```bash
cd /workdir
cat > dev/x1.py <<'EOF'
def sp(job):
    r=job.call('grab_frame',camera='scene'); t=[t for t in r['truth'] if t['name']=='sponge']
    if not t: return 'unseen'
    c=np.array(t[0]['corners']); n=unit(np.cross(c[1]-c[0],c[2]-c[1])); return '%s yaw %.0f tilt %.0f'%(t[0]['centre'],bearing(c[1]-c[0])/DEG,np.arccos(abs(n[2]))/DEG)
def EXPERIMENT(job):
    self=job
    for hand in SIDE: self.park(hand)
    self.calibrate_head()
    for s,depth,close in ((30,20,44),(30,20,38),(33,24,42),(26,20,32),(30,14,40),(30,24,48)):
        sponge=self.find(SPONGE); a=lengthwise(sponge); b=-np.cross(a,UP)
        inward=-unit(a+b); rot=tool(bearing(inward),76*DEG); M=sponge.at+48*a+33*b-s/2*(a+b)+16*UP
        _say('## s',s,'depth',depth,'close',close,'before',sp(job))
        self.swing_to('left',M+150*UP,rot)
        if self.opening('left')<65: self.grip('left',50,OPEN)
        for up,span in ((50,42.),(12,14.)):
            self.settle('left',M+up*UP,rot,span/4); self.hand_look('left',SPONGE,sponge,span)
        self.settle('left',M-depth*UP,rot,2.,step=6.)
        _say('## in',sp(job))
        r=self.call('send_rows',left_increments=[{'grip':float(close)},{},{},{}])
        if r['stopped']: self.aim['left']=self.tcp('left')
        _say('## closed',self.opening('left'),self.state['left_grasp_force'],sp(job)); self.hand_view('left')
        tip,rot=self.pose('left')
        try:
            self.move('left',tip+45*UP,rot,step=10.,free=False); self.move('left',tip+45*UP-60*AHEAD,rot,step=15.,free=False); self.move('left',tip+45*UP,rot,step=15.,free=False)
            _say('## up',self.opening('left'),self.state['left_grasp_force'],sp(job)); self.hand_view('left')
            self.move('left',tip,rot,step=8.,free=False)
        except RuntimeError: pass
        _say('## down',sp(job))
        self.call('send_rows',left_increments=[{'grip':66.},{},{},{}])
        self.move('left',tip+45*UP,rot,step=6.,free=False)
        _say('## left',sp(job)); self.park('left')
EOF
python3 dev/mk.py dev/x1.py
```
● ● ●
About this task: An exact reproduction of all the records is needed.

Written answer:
```bash
cd /workdir
cat > dev/x1.py <<'EOF'
def sp(job):
    r=job.call('grab_frame',camera='scene'); t=[t for t in r['truth'] if t['name']=='sponge']
    if not t: return 'unseen'
    c=np.array(t[0]['corners']); n=unit(np.cross(c[1]-c[0],c[2]-c[1])); return '%s yaw %.0f tilt %.0f'%(t[0]['centre'],bearing(c[1]-c[0])/DEG,np.arccos(abs(n[2]))/DEG)
def EXPERIMENT(job):
    self=job
    for hand in SIDE: self.park(hand)
    self.calibrate_head()
    for s,depth,close in ((30,20,44),(30,20,38),(33,24,42),(26,20,32),(30,14,40),(30,24,48)):
        sponge=self.find(SPONGE); a=lengthwise(sponge); b=-np.cross(a,UP)
        inward=-unit(a+b); rot=tool(bearing(inward),76*DEG); M=sponge.at+48*a+33*b-s/2*(a+b)+16*UP
        _say('## s',s,'depth',depth,'close',close,'before',sp(job))
        self.swing_to('left',M+150*UP,rot)
        if self.opening('left')<65: self.grip('left',50,OPEN)
        for up,span in ((50,42.),(12,14.)):
            self.settle('left',M+up*UP,rot,span/4); self.hand_look('left',SPONGE,sponge,span)
        self.settle('left',M-depth*UP,rot,2.,step=6.)
        _say('## in',sp(job))
        r=self.call('send_rows',left_increments=[{'grip':float(close)},{},{},{}])
        if r['stopped']: self.aim['left']=self.tcp('left')
        _say('## closed',self.opening('left'),self.state['left_grasp_force'],sp(job)); self.hand_view('left')
        tip,rot=self.pose('left')
        try:
            self.move('left',tip+45*UP,rot,step=10.,free=False); self.move('left',tip+45*UP-60*AHEAD,rot,step=15.,free=False); self.move('left',tip+45*UP,rot,step=15.,free=False)
            _say('## up',self.opening('left'),self.state['left_grasp_force'],sp(job)); self.hand_view('left')
            self.move('left',tip,rot,step=8.,free=False)
        except RuntimeError: pass
        _say('## down',sp(job))
        self.call('send_rows',left_increments=[{'grip':66.},{},{},{}])
        self.move('left',tip+45*UP,rot,step=6.,free=False)
        _say('## left',sp(job)); self.park('left')
EOF
python3 dev/mk.py dev/x1.py
```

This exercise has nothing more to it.